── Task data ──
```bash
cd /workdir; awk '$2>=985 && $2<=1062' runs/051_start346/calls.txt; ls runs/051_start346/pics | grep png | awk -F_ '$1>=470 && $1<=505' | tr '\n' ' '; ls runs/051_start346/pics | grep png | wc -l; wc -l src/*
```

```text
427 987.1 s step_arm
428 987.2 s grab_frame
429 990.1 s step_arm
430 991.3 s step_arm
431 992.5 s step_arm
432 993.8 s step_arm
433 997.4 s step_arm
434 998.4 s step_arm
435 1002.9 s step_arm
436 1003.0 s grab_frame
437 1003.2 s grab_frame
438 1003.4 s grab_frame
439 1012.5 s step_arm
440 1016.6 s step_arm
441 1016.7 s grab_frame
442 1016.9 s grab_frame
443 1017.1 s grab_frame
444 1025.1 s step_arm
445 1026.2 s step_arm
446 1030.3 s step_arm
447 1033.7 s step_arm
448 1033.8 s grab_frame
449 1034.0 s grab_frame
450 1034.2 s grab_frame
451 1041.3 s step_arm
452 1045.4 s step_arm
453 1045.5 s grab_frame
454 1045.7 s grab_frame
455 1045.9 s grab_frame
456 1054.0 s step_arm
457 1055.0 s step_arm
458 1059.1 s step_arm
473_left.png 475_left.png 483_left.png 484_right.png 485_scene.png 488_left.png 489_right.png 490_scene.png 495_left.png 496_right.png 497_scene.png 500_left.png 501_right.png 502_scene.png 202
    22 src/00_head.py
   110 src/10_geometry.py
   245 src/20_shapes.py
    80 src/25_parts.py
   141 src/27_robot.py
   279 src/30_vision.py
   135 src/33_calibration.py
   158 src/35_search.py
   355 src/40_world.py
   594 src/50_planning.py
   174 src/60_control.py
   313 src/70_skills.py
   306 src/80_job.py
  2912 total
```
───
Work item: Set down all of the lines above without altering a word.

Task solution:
```bash
cd /workdir; awk '$2>=985 && $2<=1062' runs/051_start346/calls.txt; ls runs/051_start346/pics | grep png | awk -F_ '$1>=470 && $1<=505' | tr '\n' ' '; ls runs/051_start346/pics | grep png | wc -l; wc -l src/*
```

```text
427 987.1 s step_arm
428 987.2 s grab_frame
429 990.1 s step_arm
430 991.3 s step_arm
431 992.5 s step_arm
432 993.8 s step_arm
433 997.4 s step_arm
434 998.4 s step_arm
435 1002.9 s step_arm
436 1003.0 s grab_frame
437 1003.2 s grab_frame
438 1003.4 s grab_frame
439 1012.5 s step_arm
440 1016.6 s step_arm
441 1016.7 s grab_frame
442 1016.9 s grab_frame
443 1017.1 s grab_frame
444 1025.1 s step_arm
445 1026.2 s step_arm
446 1030.3 s step_arm
447 1033.7 s step_arm
448 1033.8 s grab_frame
449 1034.0 s grab_frame
450 1034.2 s grab_frame
451 1041.3 s step_arm
452 1045.4 s step_arm
453 1045.5 s grab_frame
454 1045.7 s grab_frame
455 1045.9 s grab_frame
456 1054.0 s step_arm
457 1055.0 s step_arm
458 1059.1 s step_arm
473_left.png 475_left.png 483_left.png 484_right.png 485_scene.png 488_left.png 489_right.png 490_scene.png 495_left.png 496_right.png 497_scene.png 500_left.png 501_right.png 502_scene.png 202
    22 src/00_head.py
   110 src/10_geometry.py
   245 src/20_shapes.py
    80 src/25_parts.py
   141 src/27_robot.py
   279 src/30_vision.py
   135 src/33_calibration.py
   158 src/35_search.py
   355 src/40_world.py
   594 src/50_planning.py
   174 src/60_control.py
   313 src/70_skills.py
   306 src/80_job.py
  2912 total
```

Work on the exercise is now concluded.